L’Ombra dei Manicomi: Una Storia Italiana di Emarginazione e Rivoluzione

La storia della salute mentale in Italia è indissolubilmente legata a quella dei manicomi, istituzioni che per secoli hanno rappresentato il principale, e spesso unico, luogo di contenimento e “cura” per le persone affette da disturbi psichici. Un viaggio doloroso e complesso, che affonda le sue radici ben prima del 1400, epoca in cui iniziarono a comparire i primi ospedali psichiatrici gestiti prevalentemente da ordini monastici ed ecclesiastici, da medici illustri o da cittadini facoltosi. Queste strutture, tuttavia, erano spesso luoghi di mera contenzione, dove la “cura” si traduceva in terapie brutali[1] e l’applicazione di vere e proprie torture.
Un punto di svolta, seppur embrionale, si ebbe nel 1904 con l’approvazione di una legge proposta da Giovanni Giolitti. Questa normativa introduceva l’obbligo di ricovero in manicomio solo per i “dementi pericolosi o scandalosi” e prevedeva l’ammissione solo dopo una procedura giuridica, salvo casi di urgenza. La legge, però, non prendeva in considerazione i bisogni e i diritti del malato, concedendo alle autorità locali il potere di ordinare il ricovero di qualsiasi persona, inclusi i bambini, bastasse una certificazione medica e l’urgenza. Questo portò all’internamento di soggetti considerati “non conformi” alle rigide norme sociali: omosessuali, prostitute, donne ritenute incapaci di svolgere i ruoli di mogli e madri, o anche semplicemente affette da depressione. Le condizioni igienico-sanitarie all’interno di queste strutture erano spesso deplorevoli, e i pazienti venivano sottoposti a pratiche disumane come l’elettroshock, il coma insulinico e la sperimentazione di farmaci nascenti, come la cloropromazina.

L’era fascista, con l’introduzione del codice penale Rocco nel 1931, fino al 1968, aggravò ulteriormente la situazione. Chi veniva internato in manicomio era iscritto nel casellario giudiziario, e molti dissidenti politici finirono rinchiusi. Il numero degli internati crebbe vertiginosamente, passando da 60.000 nel 1926 a 96.000 nel 1941[2]. Questo testimonia come i manicomi non fossero solo luoghi di reclusione per i malati, ma anche strumenti di controllo sociale e politico. È proprio in questo contesto di profonda disumanizzazione che emerse la figura di Franco Basaglia, uno psichiatra visionario che avrebbe cambiato radicalmente il volto della salute mentale in Italia.

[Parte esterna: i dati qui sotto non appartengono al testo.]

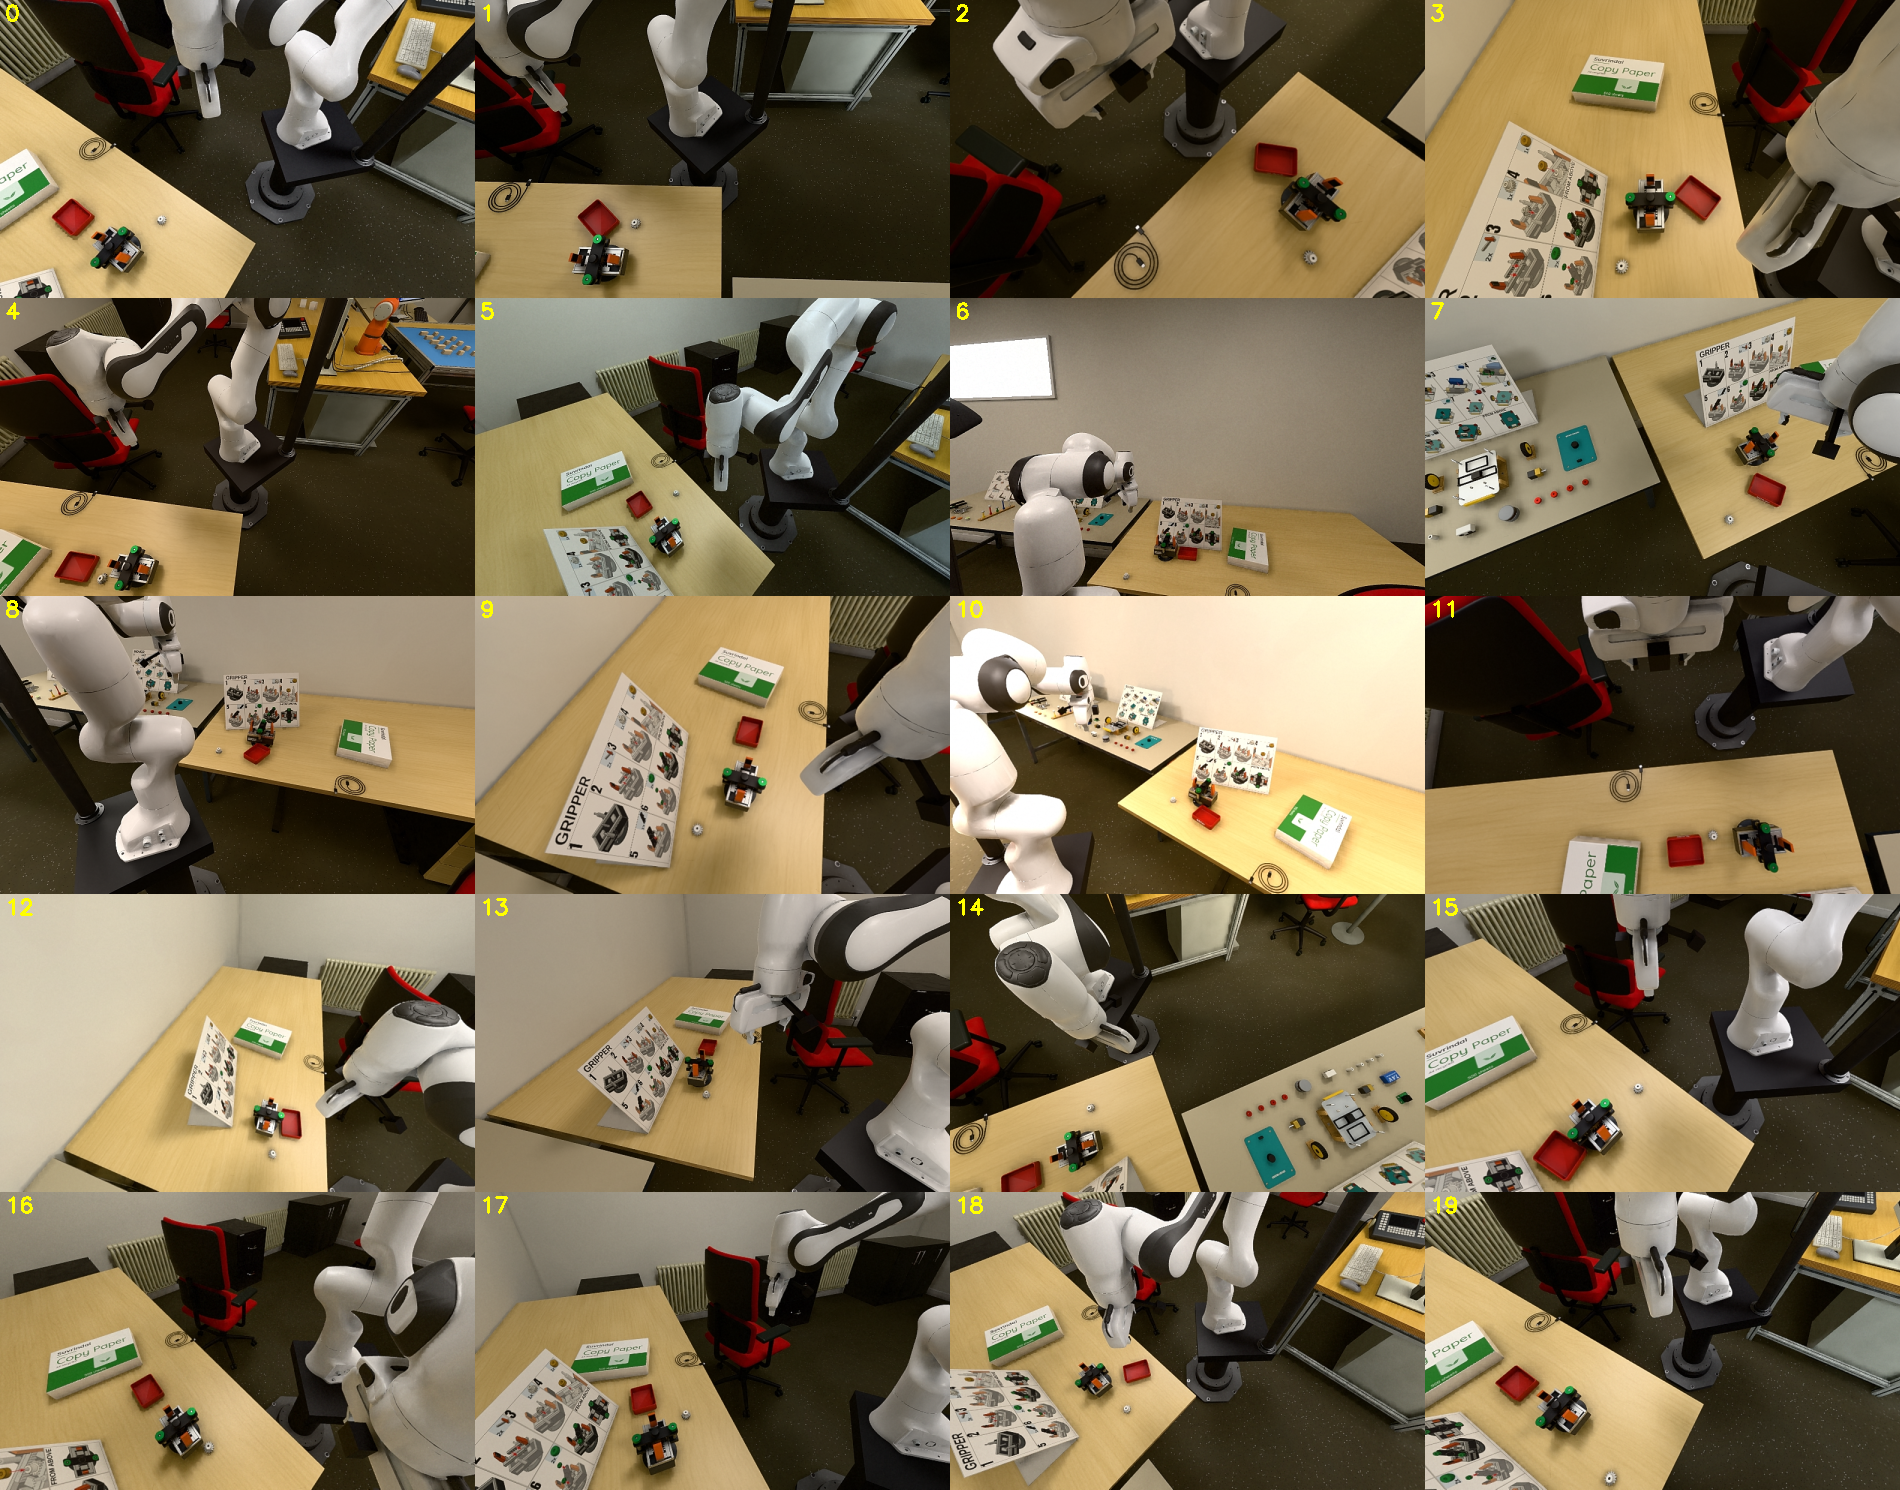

Lo scandalo e la consapevolezza delle terribili condizioni interne ai manicomi, istituzioni che di fatto restavano regolate dalla legge Giolitti del 1904, alimentarono un movimento di riforma. Nel 1978, quando la legge Basaglia sancì la loro chiusura, si contavano in Italia 98 ospedali psichiatrici, con oltre 89.000 persone ivi rinchiuse[3]. Questa eredità storica, fatta di sofferenza e dignità negate, continua a permeare la percezione collettiva della malattia mentale.

Dati recenti sulla salute mentale in Italia:
  • Nel 2024, oltre 16 milioni di italiani lamentano disturbi psicologici di media e grave entità.
  • Il 48% degli italiani si sente solo, il dato peggiore in Europa.
  • Le richieste di supporto psicologico nel 2023 hanno visto un incremento del 20% rispetto al 2019.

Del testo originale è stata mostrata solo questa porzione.